Republicans have been fast to fireside again.
“If Gavin Newsom’s first 4 years as governor are any indication of what’s to come back, Californians are in for a tough trip,” California Republican Celebration Chairwoman Jessica Millan Patterson stated in an announcement as she excoriated the governor for the state’s points with price of dwelling, homelessness and water storage. “Whether or not lecturing crimson states, plotting a laughable White Home run, or making the rounds on cable information, the one lesson he’s truly instructing the nation is how you can transfer your state within the incorrect course.”
Newsom’s speech, given days earlier than the governor is ready to unveil this 12 months’s price range proposal, comes as he finishes a time period that included a worldwide pandemic, social unrest and devastating wildfires however which additionally noticed the state take pleasure in a file $100 billion surplus. As he begins his subsequent time period, he has so much working towards him — together with a projected $25 billion deficit, hovering inflation and rampant job losses, and an intractable affordable-housing scarcity and homelessness epidemic.
Newsom briefly acknowledged these challenges.
“As we go ahead, we should proceed our quest for an sincere accounting for the place we’ve fallen quick,” he stated. “On affordability, on housing, on homelessness. … We should reconcile our shortcomings, convey everybody alongside.”
However he provided little in the best way of concrete options within the inaugural speech.
Although Newsom has pledged to complete his four-year time period as governor and stated he received’t run for president in 2024, he continues to position himself on the nationwide stage, attacking crimson states’ bans on abortion and conservatives’ lack of motion round gun management — and publicly sparring with Florida Gov. Ron DeSantis, who is taken into account a probable Republican presidential candidate.
Any nationwide aspirations can be coloured by his efficiency within the Golden State. One of many first challenges Newsom will now face is proposing a state price range — one thing he should do by Jan. 10. A file surplus allowed Newsom to pour cash into the whole lot from homeless housing to local weather change to his CARE Court docket undertaking, geared toward pushing individuals with extreme, untreated psychological sicknesses into obligatory therapy. However most of that funding was in one-time grants. And with the main deficit on the horizon, cuts are probably so as.

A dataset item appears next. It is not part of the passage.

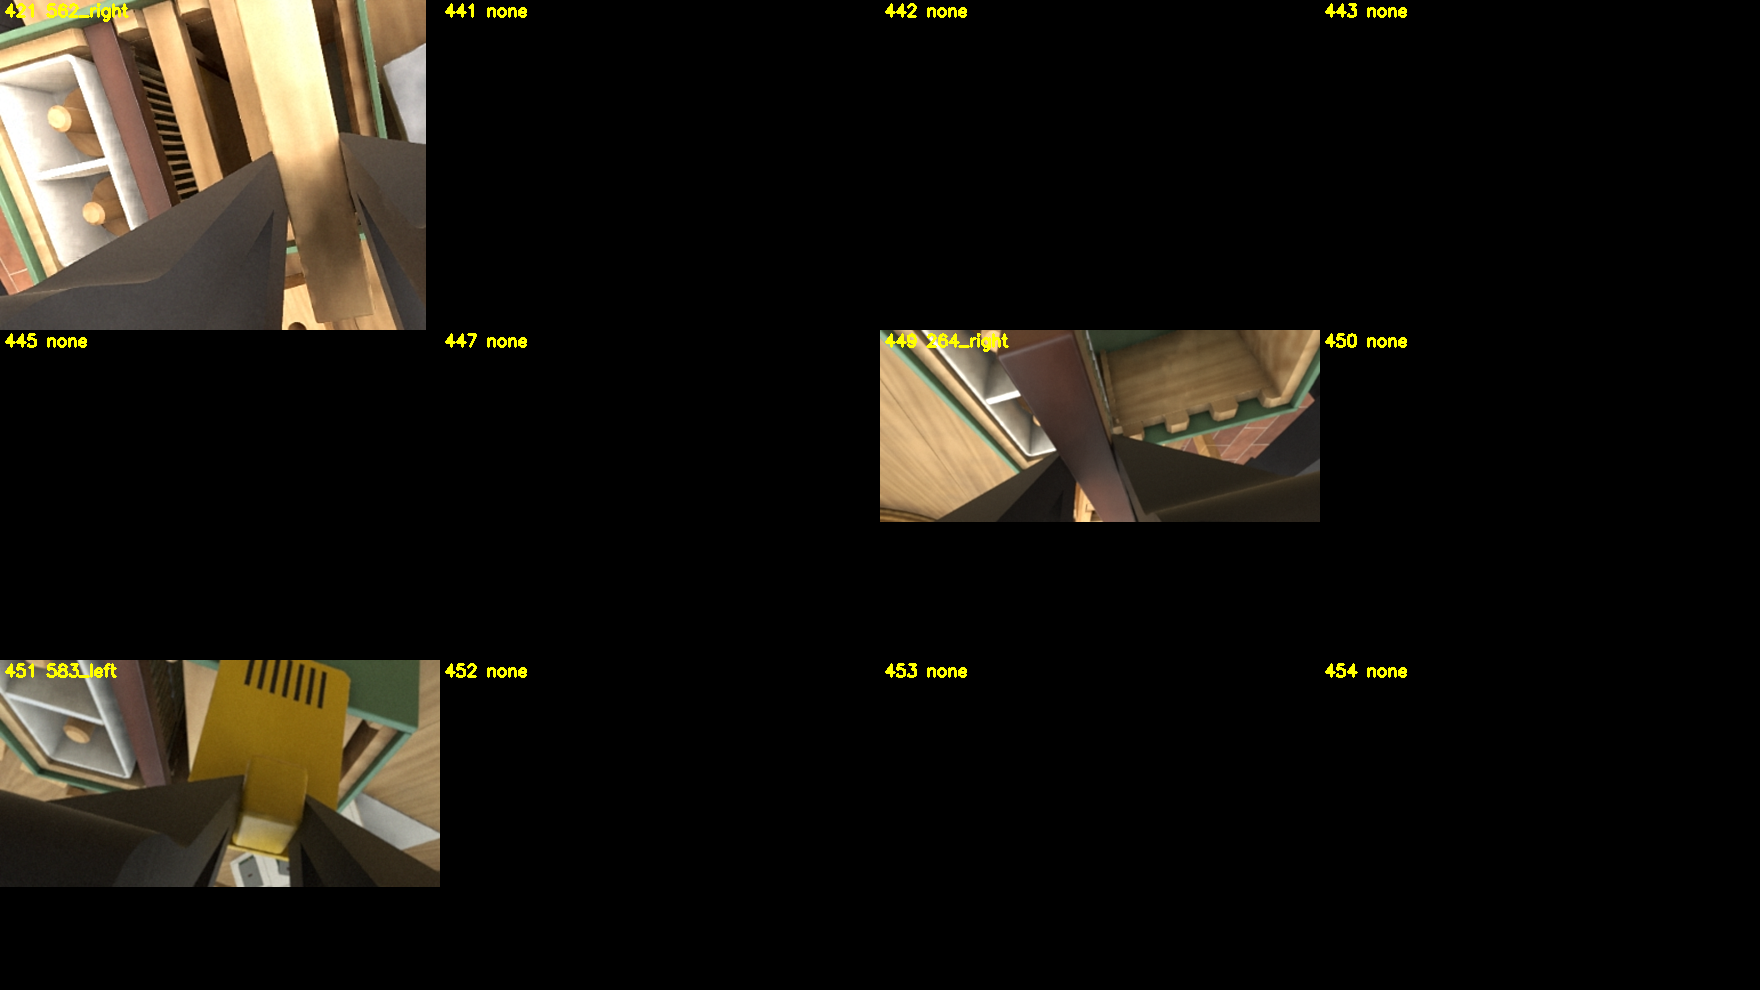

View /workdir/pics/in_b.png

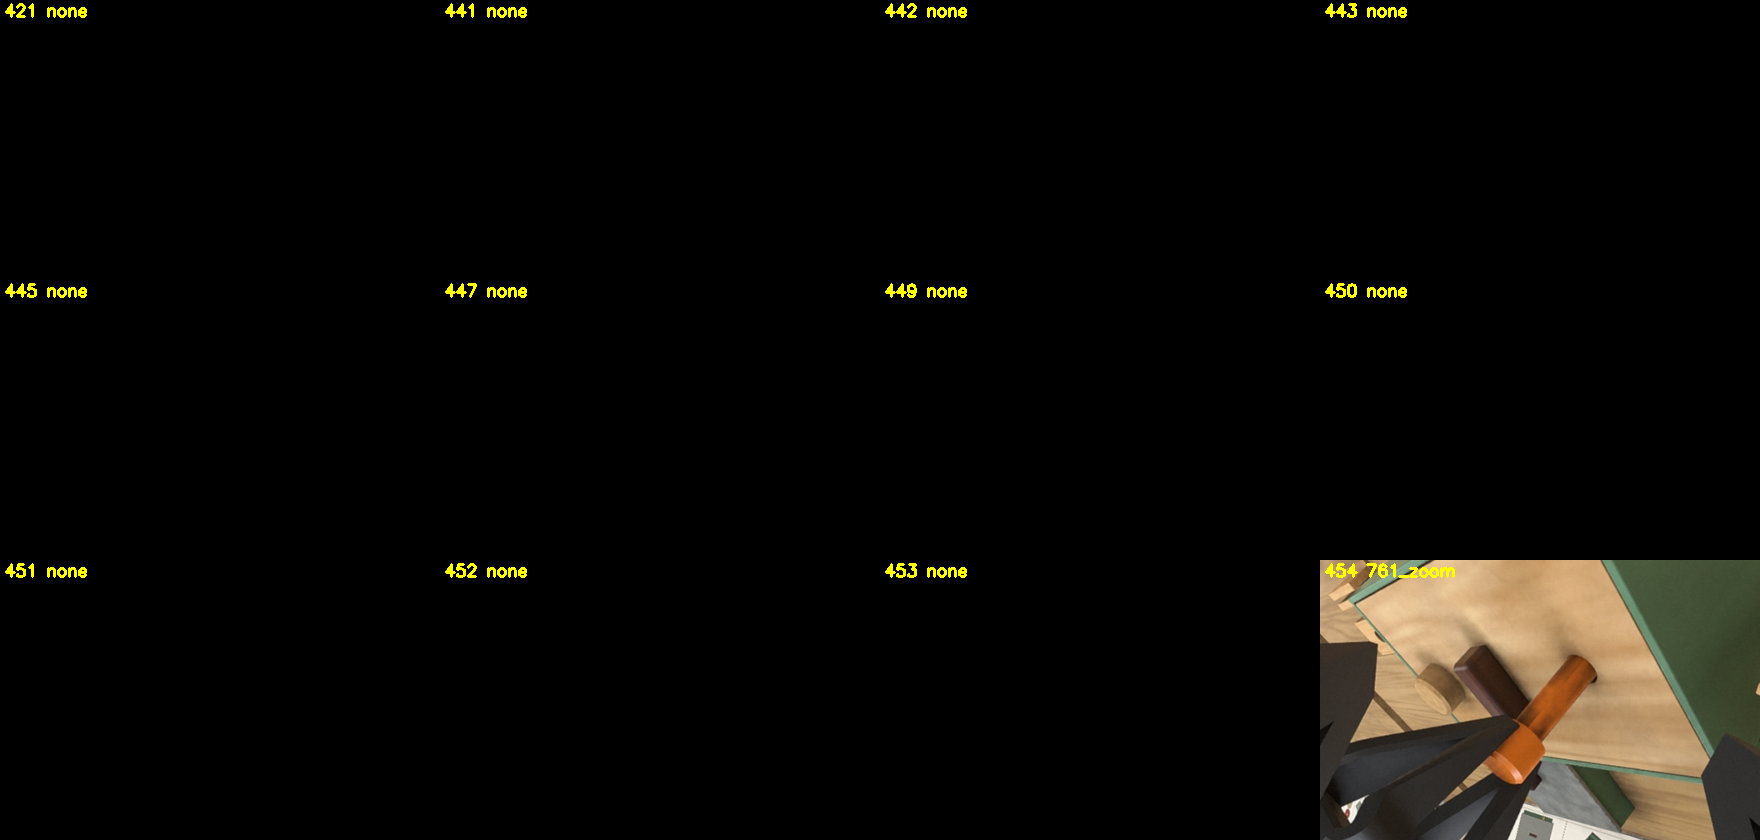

A latest report estimates the state would wish to spend $8.1 billion a 12 months on homelessness to get rid of the issue by 2035, however it’s unlikely this 12 months’s price range will come near that focus on, stated Sharon Rapport, director of California state coverage for the Company for Supportive Housing — one of many organizations that revealed the report.

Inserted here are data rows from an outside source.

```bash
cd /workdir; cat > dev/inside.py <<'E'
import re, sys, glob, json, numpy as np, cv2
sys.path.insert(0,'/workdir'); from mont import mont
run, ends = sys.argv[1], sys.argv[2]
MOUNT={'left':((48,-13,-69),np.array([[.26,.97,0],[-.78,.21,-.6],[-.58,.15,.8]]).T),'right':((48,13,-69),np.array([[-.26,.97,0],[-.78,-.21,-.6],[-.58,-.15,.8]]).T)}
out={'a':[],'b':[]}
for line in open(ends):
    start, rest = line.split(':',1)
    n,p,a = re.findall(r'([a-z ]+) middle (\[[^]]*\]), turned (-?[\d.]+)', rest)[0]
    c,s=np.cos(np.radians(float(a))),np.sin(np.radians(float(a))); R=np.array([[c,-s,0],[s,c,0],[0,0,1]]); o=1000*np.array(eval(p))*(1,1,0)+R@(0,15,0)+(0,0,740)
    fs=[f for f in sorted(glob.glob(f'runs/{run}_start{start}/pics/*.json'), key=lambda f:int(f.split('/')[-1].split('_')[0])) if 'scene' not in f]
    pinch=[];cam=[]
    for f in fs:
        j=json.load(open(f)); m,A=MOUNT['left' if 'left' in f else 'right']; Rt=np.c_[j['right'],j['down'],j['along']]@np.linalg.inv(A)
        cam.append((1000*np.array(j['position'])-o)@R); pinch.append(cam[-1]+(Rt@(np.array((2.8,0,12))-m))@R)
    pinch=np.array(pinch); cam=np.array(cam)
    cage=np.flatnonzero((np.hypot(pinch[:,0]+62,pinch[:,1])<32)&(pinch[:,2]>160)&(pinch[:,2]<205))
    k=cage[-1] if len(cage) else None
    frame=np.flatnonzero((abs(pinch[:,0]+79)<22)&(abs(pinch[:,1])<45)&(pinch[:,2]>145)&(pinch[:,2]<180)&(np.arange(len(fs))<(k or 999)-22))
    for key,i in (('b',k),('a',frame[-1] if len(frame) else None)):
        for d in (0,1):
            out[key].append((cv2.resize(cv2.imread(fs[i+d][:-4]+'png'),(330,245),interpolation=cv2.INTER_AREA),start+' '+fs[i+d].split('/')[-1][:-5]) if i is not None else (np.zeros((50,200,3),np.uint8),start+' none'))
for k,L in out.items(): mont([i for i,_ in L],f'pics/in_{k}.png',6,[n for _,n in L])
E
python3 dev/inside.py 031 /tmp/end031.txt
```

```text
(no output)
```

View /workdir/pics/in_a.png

Even so, Rapport hopes to see this 12 months’s price range give attention to funding everlasting housing as an alternative of pouring cash into short-term shelter applications that don’t treatment homelessness. And he or she hopes to see ongoing investments as an alternative of one-time funds.

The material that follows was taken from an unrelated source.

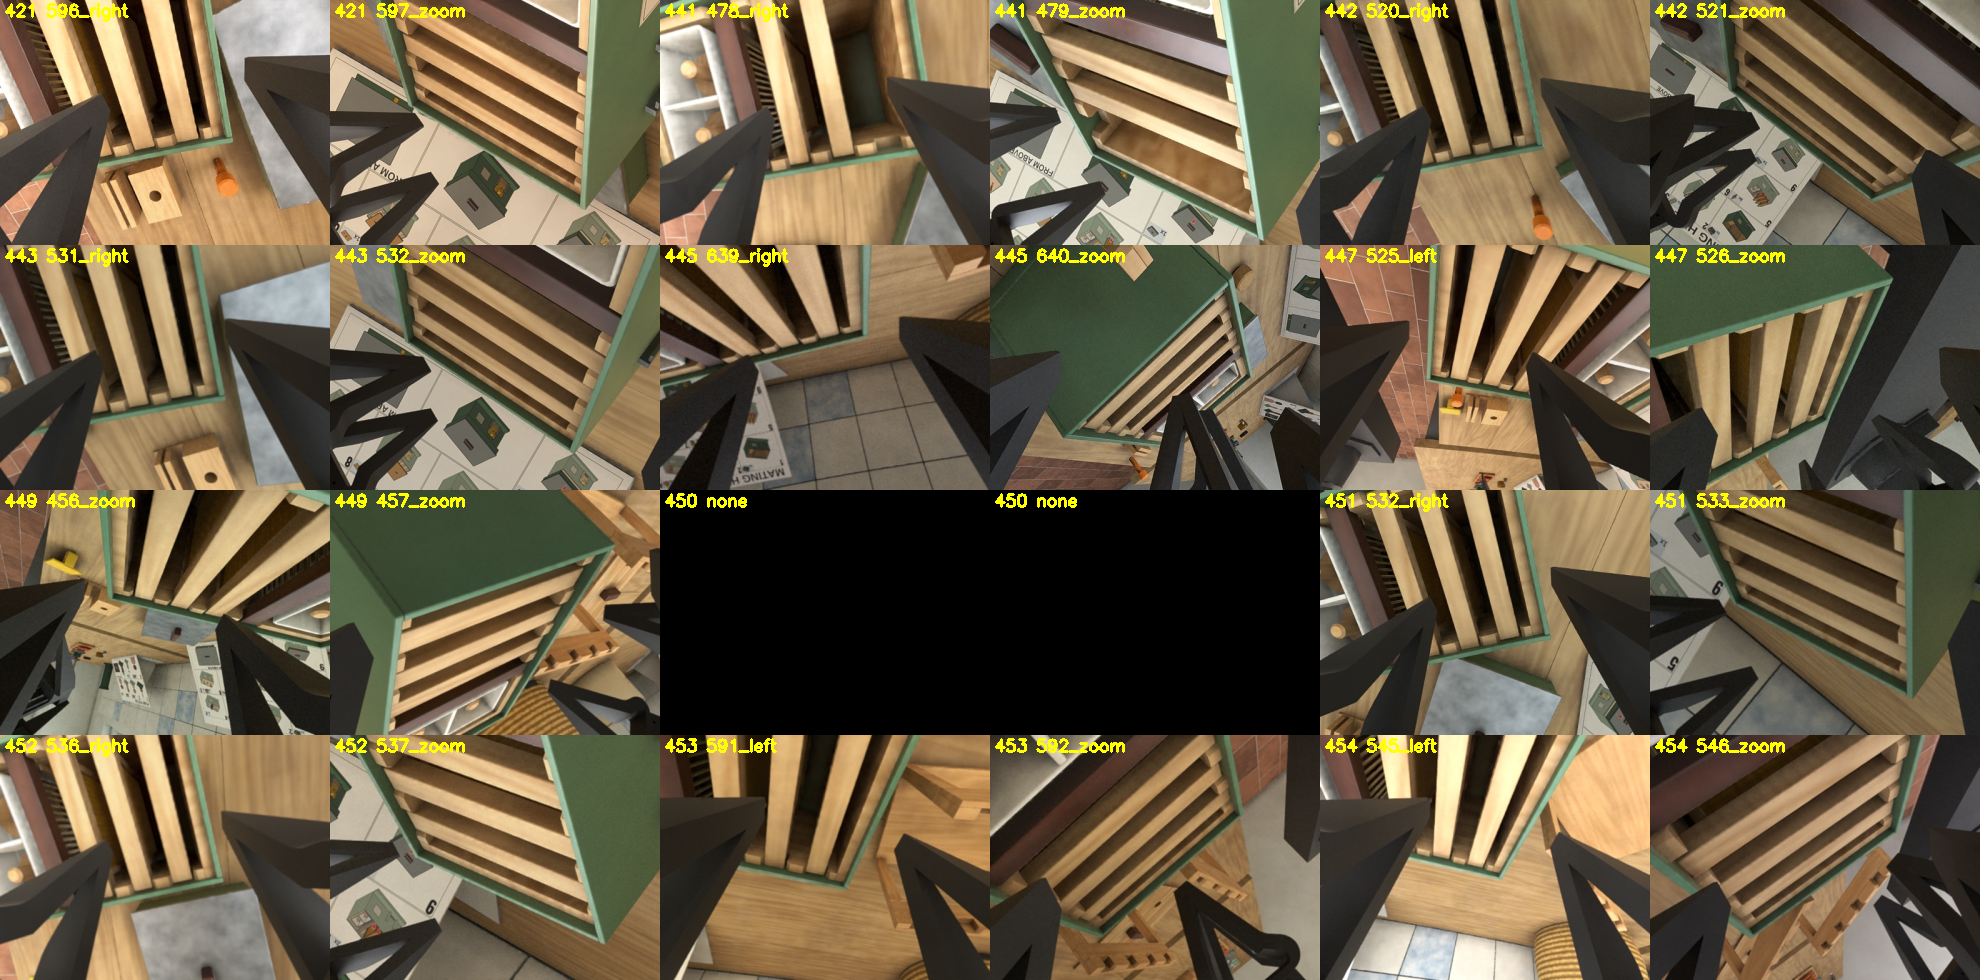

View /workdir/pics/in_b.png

“It’s very, very tough to spend cash one time,” she stated.
In the meantime, a gaggle of activists representing low-wage staff, low-income households and other people struggling to afford housing are urging Newsom to tax billionaires and firms to fund applications that assist struggling Californians. The activists, organized by The Alliance of Californians for Neighborhood Empowerment, plan to stage a protest Monday on the state capitol constructing.
“With over 180 billionaires on this state and the wealthiest firms on this planet dwelling subsequent door to us,” James Daniels, an Antioch renter who misplaced his job in the course of the pandemic, stated in a information launch, “there isn't any motive Governor Newsom and our legislators can’t fund the companies we desperately want to permit our communities not solely to outlive this disaster, however to thrive.”